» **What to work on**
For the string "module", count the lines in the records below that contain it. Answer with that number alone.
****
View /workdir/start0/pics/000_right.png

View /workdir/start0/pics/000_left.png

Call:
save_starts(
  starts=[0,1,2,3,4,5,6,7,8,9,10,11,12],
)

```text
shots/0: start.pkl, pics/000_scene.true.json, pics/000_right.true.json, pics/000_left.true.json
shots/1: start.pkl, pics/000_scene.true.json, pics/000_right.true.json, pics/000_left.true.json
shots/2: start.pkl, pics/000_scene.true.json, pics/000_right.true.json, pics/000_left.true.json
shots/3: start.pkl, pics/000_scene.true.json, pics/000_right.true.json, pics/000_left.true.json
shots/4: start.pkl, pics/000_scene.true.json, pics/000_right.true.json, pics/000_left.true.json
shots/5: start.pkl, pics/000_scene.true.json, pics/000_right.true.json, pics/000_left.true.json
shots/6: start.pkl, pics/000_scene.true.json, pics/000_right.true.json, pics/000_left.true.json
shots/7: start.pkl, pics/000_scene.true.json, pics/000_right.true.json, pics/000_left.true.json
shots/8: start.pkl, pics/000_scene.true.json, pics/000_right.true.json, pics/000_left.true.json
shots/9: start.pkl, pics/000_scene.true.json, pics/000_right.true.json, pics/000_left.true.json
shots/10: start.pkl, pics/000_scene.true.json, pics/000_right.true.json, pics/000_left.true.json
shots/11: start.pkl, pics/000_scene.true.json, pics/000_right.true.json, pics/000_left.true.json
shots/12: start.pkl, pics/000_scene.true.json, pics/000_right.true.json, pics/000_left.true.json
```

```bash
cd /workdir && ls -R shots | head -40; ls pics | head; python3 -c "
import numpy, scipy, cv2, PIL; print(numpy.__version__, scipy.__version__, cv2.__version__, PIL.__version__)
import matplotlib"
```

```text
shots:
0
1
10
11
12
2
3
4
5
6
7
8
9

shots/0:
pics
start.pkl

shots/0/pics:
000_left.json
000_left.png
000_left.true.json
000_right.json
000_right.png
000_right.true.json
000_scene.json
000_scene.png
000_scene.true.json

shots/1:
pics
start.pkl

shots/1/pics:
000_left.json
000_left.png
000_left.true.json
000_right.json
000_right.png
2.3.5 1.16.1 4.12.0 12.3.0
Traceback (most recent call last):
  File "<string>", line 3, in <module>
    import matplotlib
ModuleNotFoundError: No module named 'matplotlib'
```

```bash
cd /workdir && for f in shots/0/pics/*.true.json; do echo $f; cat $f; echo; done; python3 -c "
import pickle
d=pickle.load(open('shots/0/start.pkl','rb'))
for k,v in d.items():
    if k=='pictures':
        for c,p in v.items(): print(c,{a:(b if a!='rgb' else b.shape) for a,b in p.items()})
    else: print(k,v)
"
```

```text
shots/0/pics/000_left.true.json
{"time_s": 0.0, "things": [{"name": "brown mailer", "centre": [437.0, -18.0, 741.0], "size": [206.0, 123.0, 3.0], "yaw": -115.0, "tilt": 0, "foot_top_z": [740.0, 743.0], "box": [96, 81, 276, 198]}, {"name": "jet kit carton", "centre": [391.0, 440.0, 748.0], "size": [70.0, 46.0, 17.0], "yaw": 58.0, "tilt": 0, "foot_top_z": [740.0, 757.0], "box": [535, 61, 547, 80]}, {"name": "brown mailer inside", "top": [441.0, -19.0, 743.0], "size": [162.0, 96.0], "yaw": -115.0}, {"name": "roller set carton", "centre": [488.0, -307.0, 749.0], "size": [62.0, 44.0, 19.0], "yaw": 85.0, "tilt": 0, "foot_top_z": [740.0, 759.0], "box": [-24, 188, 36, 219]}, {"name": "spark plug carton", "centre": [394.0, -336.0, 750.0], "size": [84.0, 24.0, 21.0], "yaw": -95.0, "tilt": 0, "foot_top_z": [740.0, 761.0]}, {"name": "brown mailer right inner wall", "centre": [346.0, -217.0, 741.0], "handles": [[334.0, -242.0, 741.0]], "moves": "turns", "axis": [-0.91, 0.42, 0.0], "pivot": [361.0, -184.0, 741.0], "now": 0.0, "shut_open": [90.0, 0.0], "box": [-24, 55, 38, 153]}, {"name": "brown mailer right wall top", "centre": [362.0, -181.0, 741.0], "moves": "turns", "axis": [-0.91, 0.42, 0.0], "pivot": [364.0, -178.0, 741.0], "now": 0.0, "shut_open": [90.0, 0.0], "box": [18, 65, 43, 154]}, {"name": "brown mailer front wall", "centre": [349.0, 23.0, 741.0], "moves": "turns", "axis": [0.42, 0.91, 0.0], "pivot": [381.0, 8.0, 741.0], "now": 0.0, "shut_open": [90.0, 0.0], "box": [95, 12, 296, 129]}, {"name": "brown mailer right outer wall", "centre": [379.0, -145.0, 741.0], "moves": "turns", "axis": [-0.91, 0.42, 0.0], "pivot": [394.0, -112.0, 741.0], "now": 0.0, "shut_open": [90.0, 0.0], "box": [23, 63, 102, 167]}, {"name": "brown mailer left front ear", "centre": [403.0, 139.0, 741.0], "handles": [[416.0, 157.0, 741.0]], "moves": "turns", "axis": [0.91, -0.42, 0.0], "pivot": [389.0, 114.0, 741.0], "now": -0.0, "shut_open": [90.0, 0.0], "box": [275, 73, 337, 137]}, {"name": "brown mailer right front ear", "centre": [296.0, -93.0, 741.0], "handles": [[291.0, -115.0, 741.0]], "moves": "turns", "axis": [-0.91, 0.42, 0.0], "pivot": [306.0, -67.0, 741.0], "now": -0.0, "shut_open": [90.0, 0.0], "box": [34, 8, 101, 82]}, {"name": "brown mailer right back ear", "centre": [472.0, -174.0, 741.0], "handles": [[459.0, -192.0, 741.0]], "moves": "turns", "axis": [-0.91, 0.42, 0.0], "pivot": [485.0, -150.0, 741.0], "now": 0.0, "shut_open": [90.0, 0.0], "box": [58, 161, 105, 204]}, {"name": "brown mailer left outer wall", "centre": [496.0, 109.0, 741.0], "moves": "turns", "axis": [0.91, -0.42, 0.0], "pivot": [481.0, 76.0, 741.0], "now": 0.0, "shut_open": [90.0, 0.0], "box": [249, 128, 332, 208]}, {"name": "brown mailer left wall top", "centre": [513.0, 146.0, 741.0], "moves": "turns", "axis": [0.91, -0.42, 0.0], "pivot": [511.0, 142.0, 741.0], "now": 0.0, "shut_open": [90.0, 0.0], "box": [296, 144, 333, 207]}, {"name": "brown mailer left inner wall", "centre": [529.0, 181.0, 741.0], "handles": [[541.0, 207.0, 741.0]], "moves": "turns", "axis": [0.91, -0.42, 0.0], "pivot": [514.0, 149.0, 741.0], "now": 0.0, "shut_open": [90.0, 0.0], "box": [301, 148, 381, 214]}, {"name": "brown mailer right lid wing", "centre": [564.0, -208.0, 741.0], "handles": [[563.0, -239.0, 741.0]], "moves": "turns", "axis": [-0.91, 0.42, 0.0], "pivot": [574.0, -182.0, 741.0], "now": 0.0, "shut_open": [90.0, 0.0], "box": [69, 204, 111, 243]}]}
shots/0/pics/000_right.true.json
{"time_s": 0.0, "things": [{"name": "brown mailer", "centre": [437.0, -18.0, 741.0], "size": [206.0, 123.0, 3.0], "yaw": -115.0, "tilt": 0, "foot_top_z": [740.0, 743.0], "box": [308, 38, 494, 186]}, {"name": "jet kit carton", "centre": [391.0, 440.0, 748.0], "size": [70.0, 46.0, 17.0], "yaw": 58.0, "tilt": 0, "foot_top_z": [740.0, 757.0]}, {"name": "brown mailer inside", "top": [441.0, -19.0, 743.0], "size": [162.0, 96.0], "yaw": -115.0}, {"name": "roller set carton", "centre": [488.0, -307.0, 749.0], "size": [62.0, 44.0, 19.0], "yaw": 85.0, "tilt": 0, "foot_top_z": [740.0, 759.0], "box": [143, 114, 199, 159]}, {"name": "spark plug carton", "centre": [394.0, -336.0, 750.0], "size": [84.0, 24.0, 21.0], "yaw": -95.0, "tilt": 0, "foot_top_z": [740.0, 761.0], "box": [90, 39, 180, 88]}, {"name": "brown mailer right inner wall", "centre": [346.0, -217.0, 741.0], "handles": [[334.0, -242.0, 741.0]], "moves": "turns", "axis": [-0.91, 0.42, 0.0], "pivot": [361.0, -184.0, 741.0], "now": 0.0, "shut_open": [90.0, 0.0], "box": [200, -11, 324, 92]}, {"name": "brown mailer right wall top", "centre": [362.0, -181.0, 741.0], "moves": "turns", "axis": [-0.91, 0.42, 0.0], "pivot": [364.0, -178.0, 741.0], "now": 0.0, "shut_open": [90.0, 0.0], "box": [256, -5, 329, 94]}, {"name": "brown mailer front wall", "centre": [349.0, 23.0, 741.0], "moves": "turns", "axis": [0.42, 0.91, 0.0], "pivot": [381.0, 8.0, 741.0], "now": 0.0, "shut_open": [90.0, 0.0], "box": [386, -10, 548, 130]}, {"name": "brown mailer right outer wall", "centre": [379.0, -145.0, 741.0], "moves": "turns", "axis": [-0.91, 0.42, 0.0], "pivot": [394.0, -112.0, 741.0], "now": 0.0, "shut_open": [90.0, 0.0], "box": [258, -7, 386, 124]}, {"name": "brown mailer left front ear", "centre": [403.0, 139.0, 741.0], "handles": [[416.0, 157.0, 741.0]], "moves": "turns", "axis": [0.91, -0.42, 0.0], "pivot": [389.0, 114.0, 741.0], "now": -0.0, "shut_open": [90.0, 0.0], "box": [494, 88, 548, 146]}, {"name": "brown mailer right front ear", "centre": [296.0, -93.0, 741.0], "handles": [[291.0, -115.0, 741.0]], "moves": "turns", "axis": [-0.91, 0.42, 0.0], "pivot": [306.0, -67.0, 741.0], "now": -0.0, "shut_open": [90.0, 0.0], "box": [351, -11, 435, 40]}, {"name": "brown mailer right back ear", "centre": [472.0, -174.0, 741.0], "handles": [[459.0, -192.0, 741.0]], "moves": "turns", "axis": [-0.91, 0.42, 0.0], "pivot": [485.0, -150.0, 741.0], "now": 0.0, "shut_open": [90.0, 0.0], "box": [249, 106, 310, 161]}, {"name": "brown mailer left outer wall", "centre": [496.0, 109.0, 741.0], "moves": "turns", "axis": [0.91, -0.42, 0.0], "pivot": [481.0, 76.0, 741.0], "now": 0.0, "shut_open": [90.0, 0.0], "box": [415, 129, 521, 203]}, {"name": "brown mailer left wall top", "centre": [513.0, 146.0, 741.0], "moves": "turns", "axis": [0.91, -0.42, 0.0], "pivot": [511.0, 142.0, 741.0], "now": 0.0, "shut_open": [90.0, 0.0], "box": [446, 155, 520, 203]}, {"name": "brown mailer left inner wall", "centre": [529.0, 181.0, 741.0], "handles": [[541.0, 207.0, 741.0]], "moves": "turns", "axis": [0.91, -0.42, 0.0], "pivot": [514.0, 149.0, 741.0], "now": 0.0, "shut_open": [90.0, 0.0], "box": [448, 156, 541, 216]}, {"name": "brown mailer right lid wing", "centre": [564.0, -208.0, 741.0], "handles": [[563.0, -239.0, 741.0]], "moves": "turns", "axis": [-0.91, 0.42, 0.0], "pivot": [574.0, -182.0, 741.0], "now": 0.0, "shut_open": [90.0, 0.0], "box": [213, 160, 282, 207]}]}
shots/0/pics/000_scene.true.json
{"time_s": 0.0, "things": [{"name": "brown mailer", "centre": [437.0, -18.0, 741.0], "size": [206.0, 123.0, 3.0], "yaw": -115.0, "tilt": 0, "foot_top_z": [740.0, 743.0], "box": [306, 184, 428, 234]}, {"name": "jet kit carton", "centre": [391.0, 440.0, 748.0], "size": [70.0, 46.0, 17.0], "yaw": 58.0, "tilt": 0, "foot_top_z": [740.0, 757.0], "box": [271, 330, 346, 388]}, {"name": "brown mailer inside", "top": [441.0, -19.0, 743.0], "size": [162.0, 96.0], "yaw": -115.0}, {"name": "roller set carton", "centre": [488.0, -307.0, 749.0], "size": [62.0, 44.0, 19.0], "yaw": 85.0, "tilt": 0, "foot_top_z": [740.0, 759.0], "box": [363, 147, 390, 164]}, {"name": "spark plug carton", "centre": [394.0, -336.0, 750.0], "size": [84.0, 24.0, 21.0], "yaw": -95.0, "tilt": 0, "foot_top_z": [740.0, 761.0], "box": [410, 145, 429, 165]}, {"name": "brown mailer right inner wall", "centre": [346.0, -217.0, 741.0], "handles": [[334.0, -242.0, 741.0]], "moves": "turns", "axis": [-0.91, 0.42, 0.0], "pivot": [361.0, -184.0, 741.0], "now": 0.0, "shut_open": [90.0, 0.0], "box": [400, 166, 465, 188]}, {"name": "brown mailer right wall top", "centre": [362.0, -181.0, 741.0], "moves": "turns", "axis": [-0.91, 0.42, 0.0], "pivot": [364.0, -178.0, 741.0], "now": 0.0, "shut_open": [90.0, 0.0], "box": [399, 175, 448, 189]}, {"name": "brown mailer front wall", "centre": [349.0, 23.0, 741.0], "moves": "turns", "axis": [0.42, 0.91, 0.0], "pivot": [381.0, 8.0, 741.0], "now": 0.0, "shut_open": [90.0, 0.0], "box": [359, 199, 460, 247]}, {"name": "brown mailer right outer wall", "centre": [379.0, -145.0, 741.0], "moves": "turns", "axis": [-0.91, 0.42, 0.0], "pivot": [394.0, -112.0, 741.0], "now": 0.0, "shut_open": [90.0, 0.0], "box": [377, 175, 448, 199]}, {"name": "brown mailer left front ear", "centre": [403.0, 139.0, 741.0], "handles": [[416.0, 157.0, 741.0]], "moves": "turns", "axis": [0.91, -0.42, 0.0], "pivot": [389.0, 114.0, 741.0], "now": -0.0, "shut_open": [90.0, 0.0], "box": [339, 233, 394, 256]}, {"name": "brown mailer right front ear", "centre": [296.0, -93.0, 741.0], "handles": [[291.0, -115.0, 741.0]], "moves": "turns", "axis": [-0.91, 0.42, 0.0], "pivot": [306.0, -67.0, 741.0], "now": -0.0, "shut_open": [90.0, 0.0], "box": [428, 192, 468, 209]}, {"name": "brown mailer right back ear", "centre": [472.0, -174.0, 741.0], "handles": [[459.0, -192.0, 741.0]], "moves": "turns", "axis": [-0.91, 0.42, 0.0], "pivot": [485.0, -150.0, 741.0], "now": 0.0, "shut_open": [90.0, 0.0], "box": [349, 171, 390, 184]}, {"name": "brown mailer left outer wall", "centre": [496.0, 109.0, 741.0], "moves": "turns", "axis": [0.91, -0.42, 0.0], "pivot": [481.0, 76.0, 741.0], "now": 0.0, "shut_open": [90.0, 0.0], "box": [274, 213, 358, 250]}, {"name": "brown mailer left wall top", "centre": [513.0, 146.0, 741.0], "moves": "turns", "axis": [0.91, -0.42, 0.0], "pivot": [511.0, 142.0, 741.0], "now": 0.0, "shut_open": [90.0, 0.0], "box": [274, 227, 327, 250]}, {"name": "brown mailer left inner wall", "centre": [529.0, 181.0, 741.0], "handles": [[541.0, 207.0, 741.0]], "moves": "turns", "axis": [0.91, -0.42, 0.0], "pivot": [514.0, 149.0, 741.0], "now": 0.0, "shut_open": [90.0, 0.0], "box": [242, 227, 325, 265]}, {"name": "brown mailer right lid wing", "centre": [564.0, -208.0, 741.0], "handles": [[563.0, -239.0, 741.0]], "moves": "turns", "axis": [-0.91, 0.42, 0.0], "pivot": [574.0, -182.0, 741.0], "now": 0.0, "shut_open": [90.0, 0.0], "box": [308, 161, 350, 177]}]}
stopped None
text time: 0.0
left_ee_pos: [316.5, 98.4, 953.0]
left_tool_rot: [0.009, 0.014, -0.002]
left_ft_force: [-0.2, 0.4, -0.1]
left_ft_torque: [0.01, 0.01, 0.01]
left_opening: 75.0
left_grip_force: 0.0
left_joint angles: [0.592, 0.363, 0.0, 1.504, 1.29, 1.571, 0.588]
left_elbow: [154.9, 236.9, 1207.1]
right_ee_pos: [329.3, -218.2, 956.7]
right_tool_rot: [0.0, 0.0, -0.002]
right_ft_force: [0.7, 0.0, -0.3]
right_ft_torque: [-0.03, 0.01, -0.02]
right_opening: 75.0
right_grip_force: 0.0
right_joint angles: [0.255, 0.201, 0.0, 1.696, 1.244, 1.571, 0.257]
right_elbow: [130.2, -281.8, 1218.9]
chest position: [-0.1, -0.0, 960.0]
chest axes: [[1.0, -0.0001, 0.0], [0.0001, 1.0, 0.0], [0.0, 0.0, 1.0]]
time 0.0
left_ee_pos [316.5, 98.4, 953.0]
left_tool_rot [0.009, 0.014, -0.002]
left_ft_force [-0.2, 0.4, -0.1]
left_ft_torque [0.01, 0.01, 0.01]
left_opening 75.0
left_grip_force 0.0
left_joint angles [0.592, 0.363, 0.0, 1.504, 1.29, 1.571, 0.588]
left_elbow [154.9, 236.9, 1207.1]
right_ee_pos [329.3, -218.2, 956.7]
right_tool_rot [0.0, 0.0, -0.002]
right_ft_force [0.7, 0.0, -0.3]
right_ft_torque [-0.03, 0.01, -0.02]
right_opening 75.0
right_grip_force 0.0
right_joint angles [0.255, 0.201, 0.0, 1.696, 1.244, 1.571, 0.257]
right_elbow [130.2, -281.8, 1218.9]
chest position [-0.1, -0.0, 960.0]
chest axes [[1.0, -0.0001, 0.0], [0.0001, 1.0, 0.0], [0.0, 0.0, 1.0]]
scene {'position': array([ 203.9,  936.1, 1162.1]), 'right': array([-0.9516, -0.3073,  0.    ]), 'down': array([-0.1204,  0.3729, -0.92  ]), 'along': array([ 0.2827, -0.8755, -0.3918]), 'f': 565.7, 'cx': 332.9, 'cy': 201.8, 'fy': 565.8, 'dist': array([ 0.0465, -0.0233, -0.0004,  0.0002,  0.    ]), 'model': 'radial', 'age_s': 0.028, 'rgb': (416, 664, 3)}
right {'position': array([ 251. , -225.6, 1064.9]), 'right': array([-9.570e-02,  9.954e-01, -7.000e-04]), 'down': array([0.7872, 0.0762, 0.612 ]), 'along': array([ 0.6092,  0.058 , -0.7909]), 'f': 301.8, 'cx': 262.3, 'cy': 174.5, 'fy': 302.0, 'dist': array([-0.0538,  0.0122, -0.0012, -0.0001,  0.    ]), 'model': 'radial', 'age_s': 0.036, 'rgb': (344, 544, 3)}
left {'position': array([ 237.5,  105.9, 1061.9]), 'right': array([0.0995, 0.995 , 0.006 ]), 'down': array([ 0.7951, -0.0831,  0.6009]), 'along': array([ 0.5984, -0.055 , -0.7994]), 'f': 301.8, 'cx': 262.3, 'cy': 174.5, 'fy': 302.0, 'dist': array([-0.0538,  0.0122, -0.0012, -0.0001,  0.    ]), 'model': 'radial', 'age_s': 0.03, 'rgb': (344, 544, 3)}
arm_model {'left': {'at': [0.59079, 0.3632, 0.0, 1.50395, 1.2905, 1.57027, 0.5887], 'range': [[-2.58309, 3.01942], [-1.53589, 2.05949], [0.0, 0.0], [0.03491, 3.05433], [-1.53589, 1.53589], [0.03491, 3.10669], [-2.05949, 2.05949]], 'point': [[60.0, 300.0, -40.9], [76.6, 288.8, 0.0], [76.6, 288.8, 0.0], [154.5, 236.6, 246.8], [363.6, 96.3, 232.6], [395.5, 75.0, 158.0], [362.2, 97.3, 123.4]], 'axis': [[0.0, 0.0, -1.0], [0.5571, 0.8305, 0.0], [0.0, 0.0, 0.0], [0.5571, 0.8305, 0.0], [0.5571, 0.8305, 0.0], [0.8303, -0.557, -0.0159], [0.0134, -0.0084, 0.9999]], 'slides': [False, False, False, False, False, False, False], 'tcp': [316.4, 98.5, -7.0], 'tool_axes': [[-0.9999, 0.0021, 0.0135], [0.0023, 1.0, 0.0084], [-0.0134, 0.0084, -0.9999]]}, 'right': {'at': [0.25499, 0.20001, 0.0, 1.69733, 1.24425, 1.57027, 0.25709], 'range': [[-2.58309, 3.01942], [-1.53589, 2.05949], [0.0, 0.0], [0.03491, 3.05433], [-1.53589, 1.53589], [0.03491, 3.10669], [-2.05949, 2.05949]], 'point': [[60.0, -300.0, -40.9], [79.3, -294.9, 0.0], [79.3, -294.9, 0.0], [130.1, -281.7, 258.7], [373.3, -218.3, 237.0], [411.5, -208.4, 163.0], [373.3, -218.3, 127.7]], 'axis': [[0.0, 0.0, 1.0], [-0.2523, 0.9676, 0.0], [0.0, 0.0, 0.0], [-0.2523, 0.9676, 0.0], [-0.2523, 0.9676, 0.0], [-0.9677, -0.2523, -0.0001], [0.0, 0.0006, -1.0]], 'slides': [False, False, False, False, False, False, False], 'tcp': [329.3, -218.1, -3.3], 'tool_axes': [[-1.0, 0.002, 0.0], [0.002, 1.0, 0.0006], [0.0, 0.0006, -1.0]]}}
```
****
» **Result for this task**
2